Both Ilai and Pelu have trained at the highest levels of sport. Ilai is an olympic wrestler who has competed for Tokelau around the world, while Pelu is a former professional rugby player who spent 15 years playing in the UK, Italy and France.

The free community gym owned by Te Kaika Health Hub in Dunedin. Photo: Supplied
The free community gym owned by Te Kaika Health Hub. Photo: Supplied

Both have come home to give back to the community that kickstarted their journeys.

“I’ve always wanted to be in a role that when rugby was finished, something that had to do with the community and just giving back to the community in whichever way possible,” Pelu says. 

“At the grassroots level, it’s meeting with everyday people. It’s a little bit different to working with athletes and high performance type roles. There’s a lot of variety in the role. I’m really enjoying it,” Ilai says.

From its humble exterior to its kindly donated equipment, it’s clear from the outset that this is no ordinary gym.

“I’ve worked with people with anxiety and depression, and seeing their body language change from the initial session to having worked with them for a few weeks, now you can see a big change in the demeanour and body language,” Pelu says.

Pelu Taele-Pavihi speaking with Tagata Pasifika reporter Anauli Karima Fai'ai. Photo: Supplied
Pelu Taele-Pavihi speaking with Tagata Pasifika reporter Anauli Karima Fai’ai. Photo: Supplied

It’s a place where physical health and good company go hand in hand.

“Majority of them come in and sit on the bike and they love to chat. You know, they talk to the person right next to them and find out they live next door to each other or they went to the same school,” Pelu says.

“I think it plays a big part for their mental wellbeing as well.”

This objective extends outside of the gym through a weekly walking group that Ilai also manages.

“It’s definitely a confidence boost.
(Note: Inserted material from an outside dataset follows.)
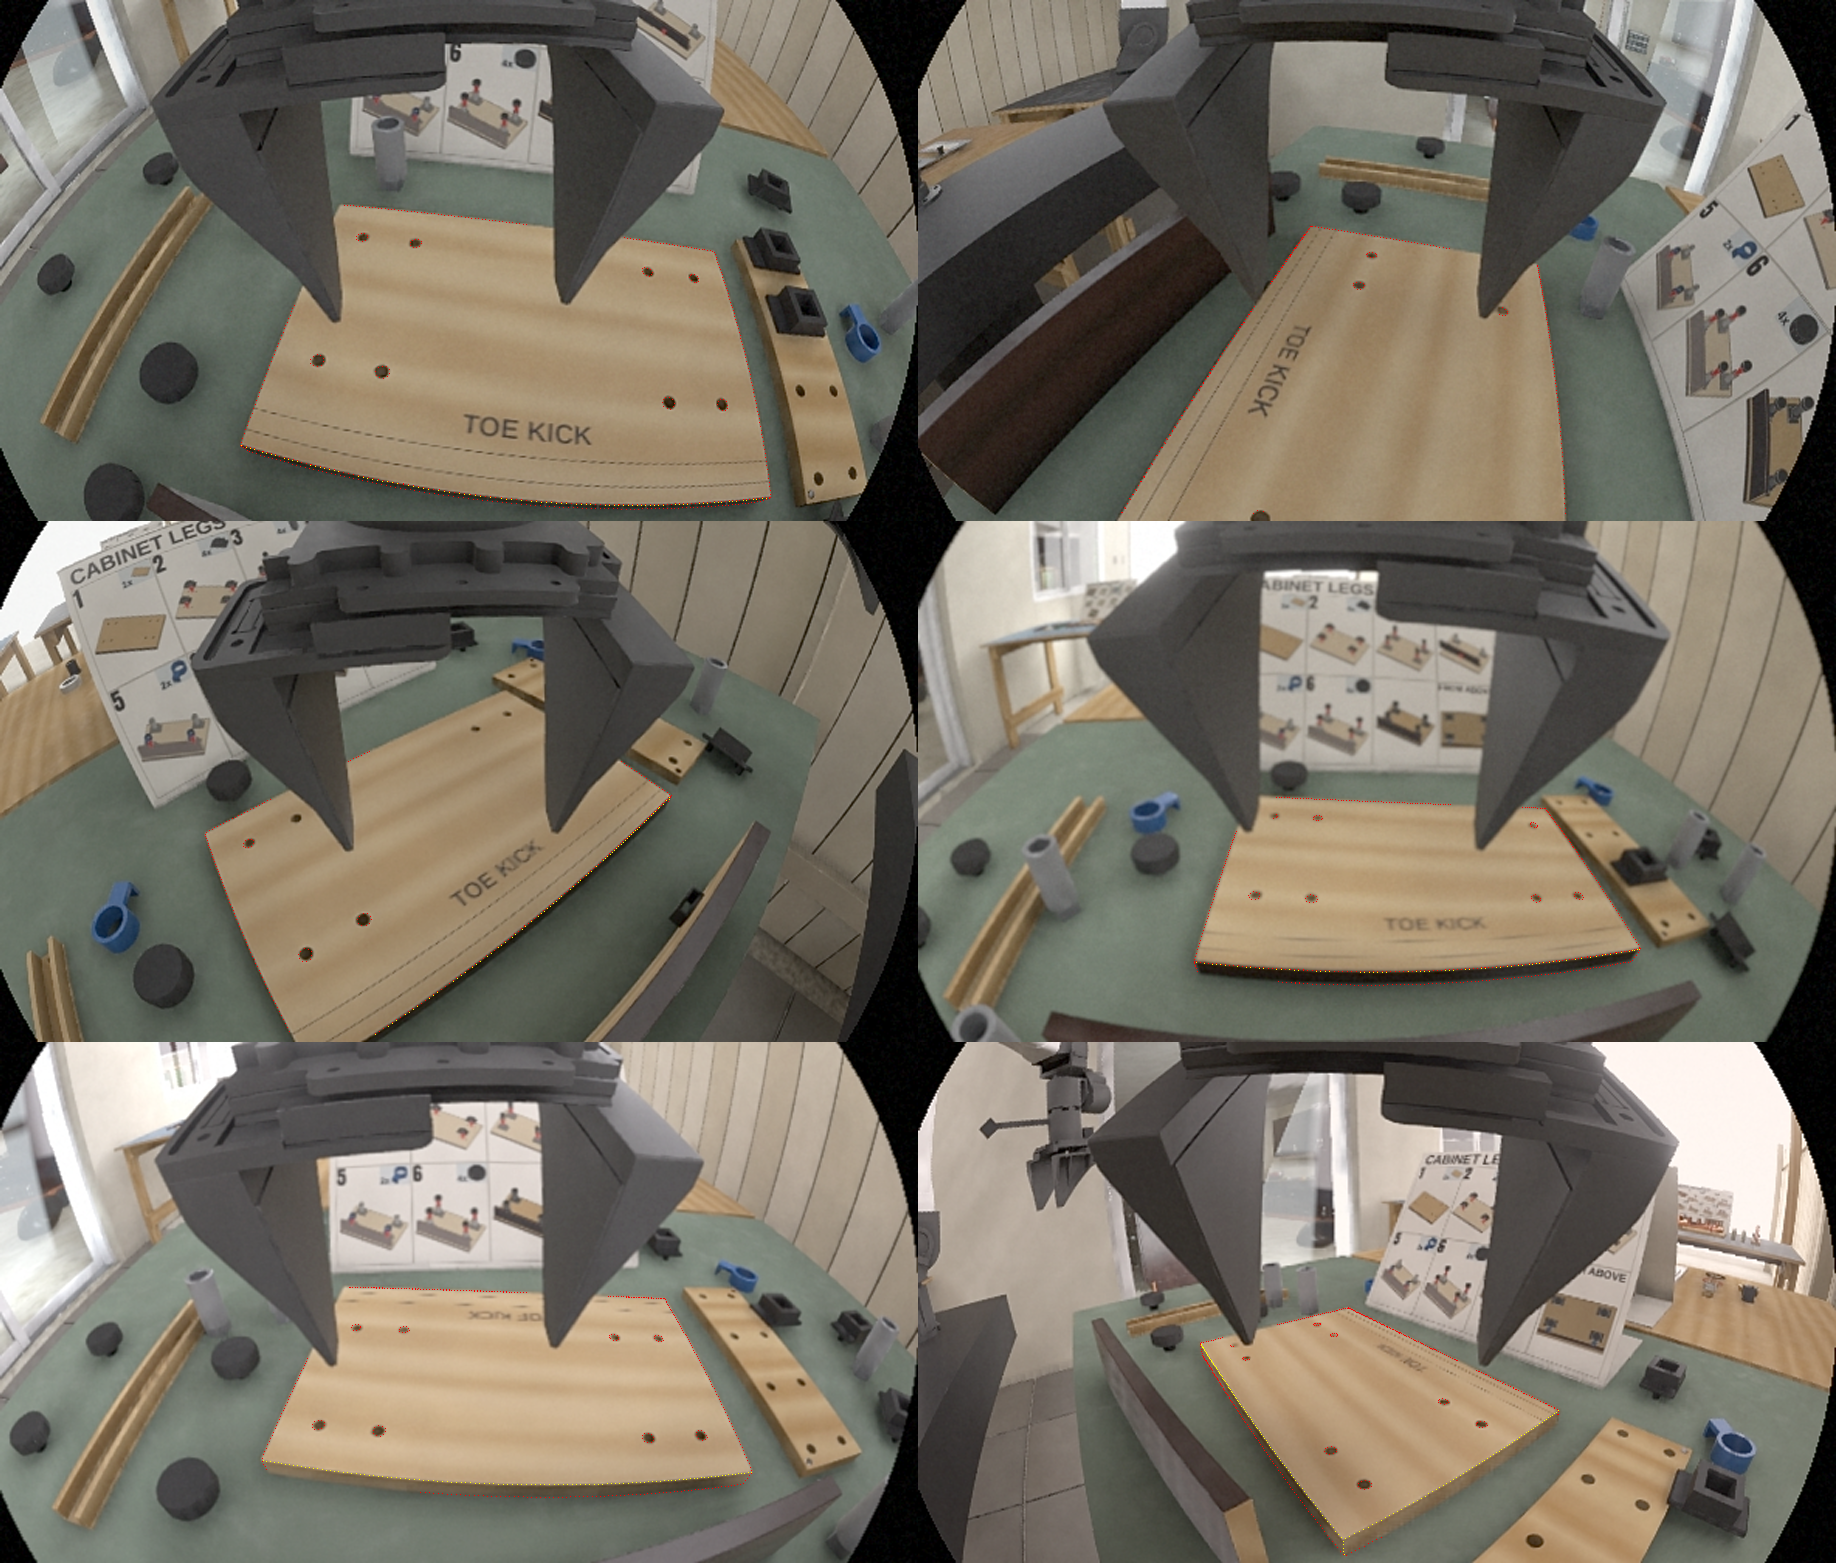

A lot of them, this will be their only exercise for the week,”  Ilai says.

“Sometimes when we’re walking and talking with them, they start to open up about other problems they’re going through.” 

For Ilai and Pelu, there’s no reward like giving back. 

“When you see those people coming back, and when you see their demons and the walls get broken down, it just puts such huge smile on your face; when you leave this place at the end of the day, wow, that was pretty raw and pretty touching,” Pelu says.